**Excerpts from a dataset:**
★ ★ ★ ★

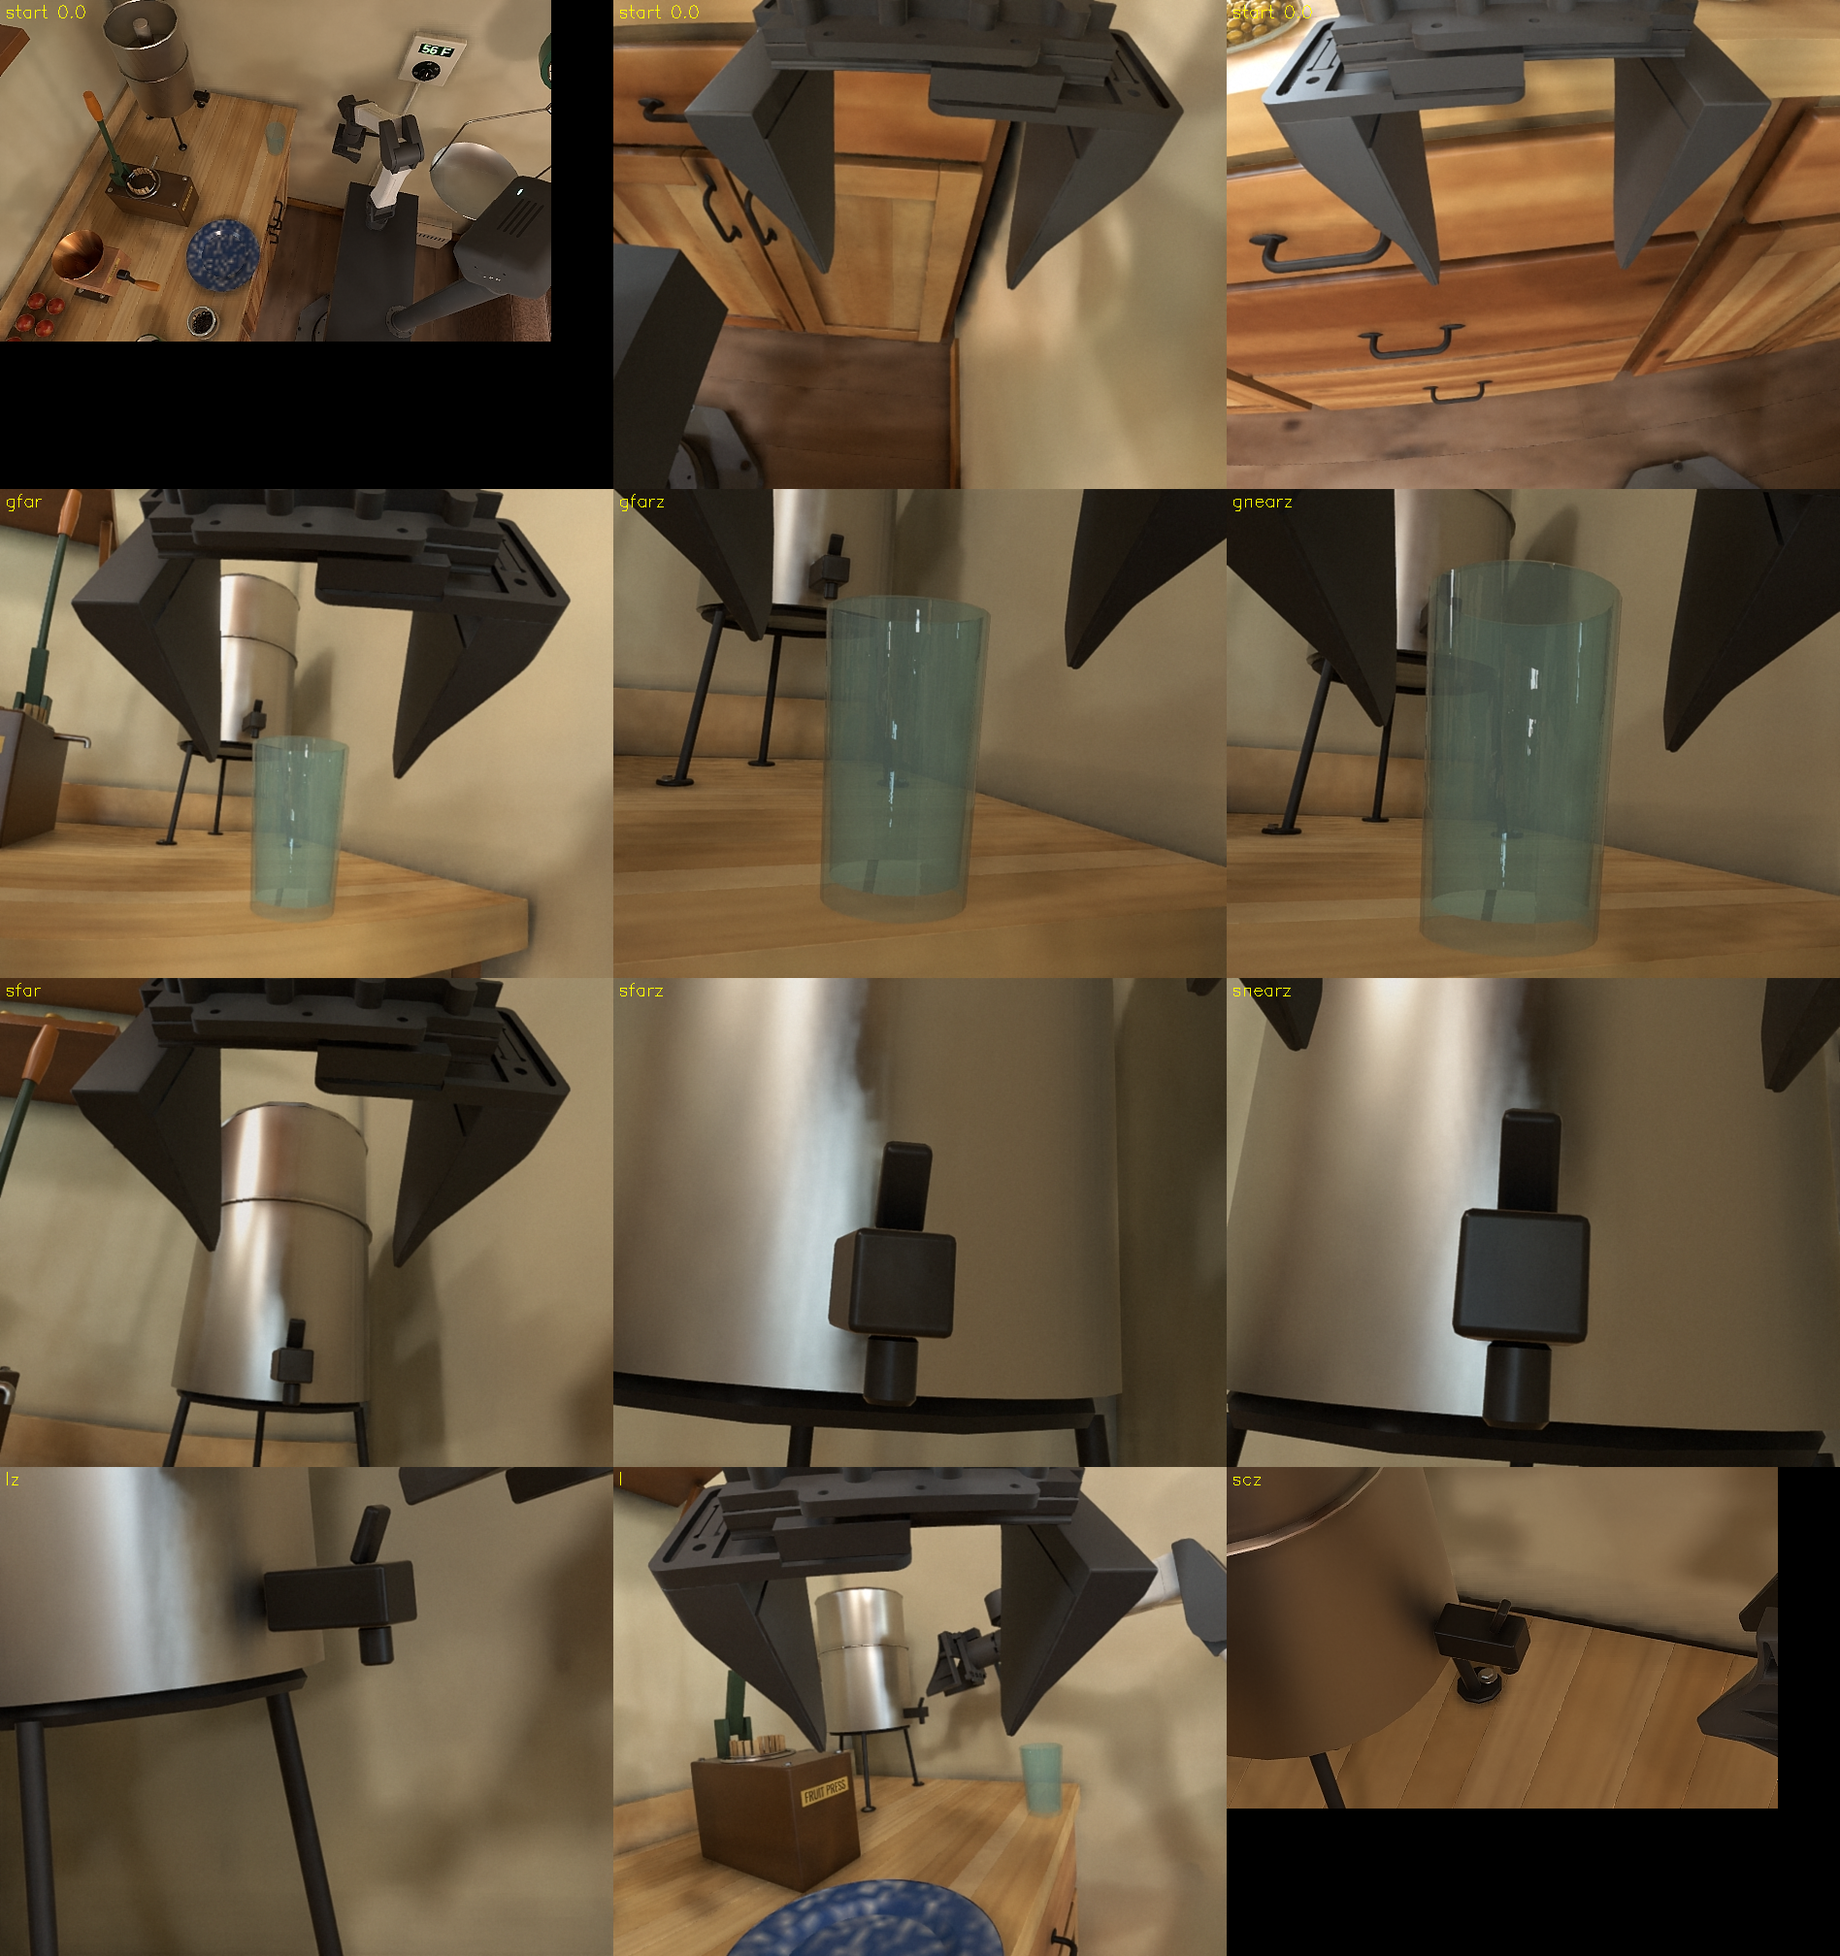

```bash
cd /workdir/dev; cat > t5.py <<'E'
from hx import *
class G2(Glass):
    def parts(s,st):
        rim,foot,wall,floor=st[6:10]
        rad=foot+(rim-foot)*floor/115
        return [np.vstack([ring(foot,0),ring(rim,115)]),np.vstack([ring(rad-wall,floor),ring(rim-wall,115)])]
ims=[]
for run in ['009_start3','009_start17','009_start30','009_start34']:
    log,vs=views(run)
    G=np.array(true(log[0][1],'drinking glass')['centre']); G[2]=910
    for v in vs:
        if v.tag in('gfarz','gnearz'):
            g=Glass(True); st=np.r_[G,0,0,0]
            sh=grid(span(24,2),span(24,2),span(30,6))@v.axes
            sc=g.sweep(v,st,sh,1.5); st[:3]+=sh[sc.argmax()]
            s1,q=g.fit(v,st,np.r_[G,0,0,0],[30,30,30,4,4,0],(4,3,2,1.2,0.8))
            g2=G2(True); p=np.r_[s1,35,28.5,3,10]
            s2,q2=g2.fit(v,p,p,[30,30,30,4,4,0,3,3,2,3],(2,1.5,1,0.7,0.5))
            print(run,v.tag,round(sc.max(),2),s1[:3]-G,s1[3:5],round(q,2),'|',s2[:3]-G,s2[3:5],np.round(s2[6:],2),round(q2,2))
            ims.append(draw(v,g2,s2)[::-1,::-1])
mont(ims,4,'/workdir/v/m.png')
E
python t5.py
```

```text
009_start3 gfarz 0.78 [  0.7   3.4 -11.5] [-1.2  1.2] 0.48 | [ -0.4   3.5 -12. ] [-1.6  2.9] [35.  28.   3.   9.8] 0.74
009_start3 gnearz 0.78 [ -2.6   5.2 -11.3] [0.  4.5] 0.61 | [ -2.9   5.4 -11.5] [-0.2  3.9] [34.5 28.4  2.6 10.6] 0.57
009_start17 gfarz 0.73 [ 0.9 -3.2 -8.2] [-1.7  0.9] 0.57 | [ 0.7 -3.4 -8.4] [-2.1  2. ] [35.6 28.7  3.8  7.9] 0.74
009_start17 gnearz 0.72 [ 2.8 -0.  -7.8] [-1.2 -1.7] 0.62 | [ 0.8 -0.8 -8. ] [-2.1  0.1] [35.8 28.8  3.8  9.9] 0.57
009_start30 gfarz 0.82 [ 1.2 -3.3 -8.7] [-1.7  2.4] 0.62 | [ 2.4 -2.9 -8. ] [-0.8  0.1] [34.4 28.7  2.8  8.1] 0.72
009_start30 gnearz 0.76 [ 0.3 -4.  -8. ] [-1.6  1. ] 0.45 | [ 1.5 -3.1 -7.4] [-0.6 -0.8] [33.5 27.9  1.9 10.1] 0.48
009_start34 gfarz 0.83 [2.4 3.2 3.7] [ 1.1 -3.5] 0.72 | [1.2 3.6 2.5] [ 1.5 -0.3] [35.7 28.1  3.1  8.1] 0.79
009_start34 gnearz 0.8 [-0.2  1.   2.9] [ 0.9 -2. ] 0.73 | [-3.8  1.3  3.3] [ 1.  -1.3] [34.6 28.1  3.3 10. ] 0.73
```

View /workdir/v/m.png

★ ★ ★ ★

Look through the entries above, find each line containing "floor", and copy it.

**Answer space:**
        rim,foot,wall,floor=st[6:10]
        rad=foot+(rim-foot)*floor/115
        return [np.vstack([ring(foot,0),ring(rim,115)]),np.vstack([ring(rad-wall,floor),ring(rim-wall,115)])]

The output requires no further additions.